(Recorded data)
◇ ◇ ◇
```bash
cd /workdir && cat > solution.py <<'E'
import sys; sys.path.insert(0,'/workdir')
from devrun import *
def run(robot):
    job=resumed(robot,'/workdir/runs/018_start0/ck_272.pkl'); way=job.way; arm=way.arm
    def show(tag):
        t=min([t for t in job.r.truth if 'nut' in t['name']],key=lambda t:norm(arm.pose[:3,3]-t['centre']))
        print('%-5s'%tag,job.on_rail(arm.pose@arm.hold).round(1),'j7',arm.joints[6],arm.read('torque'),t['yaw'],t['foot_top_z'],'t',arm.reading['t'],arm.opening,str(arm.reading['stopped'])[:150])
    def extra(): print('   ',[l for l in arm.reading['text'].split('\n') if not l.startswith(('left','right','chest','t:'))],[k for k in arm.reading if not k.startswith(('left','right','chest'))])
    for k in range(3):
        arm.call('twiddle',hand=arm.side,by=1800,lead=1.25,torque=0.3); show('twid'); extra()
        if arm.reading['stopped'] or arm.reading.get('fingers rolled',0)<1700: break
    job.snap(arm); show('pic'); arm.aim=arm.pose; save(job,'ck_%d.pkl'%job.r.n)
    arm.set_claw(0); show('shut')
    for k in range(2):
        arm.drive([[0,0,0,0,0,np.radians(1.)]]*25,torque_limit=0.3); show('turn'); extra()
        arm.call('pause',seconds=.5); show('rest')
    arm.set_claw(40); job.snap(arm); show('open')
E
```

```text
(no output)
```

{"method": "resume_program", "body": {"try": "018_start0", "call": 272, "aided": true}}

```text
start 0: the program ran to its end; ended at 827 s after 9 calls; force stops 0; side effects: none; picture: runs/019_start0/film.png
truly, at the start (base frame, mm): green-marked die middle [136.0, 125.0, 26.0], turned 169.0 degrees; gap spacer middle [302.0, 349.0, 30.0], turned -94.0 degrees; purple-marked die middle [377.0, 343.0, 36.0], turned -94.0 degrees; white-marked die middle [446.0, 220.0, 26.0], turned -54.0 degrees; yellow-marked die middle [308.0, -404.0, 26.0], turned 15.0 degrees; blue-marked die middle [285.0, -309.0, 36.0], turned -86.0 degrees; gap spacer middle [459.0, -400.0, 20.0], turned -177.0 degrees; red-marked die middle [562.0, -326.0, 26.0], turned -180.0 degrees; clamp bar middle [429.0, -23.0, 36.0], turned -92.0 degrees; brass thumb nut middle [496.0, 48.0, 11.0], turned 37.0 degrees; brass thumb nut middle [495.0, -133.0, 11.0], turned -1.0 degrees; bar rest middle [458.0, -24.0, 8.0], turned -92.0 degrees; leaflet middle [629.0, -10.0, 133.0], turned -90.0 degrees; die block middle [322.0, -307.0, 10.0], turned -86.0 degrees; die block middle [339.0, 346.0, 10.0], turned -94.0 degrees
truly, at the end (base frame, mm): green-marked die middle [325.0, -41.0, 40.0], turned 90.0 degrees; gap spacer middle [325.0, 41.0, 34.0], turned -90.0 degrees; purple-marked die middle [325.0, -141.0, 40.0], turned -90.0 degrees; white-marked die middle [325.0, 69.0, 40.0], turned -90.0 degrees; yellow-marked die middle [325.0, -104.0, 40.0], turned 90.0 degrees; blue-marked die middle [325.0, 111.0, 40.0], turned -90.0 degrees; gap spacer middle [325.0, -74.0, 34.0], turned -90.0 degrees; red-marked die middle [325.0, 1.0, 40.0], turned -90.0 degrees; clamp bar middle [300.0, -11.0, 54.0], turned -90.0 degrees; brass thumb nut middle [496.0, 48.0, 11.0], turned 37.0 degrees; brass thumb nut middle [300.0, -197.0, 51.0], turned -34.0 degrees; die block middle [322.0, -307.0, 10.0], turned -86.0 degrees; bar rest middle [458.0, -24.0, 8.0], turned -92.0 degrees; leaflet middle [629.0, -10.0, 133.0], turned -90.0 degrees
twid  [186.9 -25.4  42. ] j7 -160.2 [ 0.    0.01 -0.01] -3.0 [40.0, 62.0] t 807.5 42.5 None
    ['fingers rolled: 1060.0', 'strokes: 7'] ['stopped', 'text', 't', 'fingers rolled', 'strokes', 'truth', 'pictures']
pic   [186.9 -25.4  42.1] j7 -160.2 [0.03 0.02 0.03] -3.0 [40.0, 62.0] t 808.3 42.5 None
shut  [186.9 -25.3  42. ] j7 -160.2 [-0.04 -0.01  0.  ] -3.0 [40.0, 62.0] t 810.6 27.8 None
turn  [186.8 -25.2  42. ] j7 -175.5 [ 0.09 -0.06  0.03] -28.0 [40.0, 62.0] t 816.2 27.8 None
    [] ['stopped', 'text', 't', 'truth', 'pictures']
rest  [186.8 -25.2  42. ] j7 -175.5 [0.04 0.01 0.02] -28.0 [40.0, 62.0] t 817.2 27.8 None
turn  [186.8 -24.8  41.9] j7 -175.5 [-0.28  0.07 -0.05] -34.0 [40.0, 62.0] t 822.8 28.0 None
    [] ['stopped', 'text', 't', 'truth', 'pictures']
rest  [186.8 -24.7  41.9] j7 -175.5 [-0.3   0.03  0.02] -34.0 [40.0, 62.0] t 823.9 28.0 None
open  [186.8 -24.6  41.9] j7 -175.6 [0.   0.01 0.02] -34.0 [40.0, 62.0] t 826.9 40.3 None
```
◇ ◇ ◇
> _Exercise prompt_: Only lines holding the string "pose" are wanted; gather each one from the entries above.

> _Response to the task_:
        t=min([t for t in job.r.truth if 'nut' in t['name']],key=lambda t:norm(arm.pose[:3,3]-t['centre']))
        print('%-5s'%tag,job.on_rail(arm.pose@arm.hold).round(1),'j7',arm.joints[6],arm.read('torque'),t['yaw'],t['foot_top_z'],'t',arm.reading['t'],arm.opening,str(arm.reading['stopped'])[:150])
    job.snap(arm); show('pic'); arm.aim=arm.pose; save(job,'ck_%d.pkl'%job.r.n)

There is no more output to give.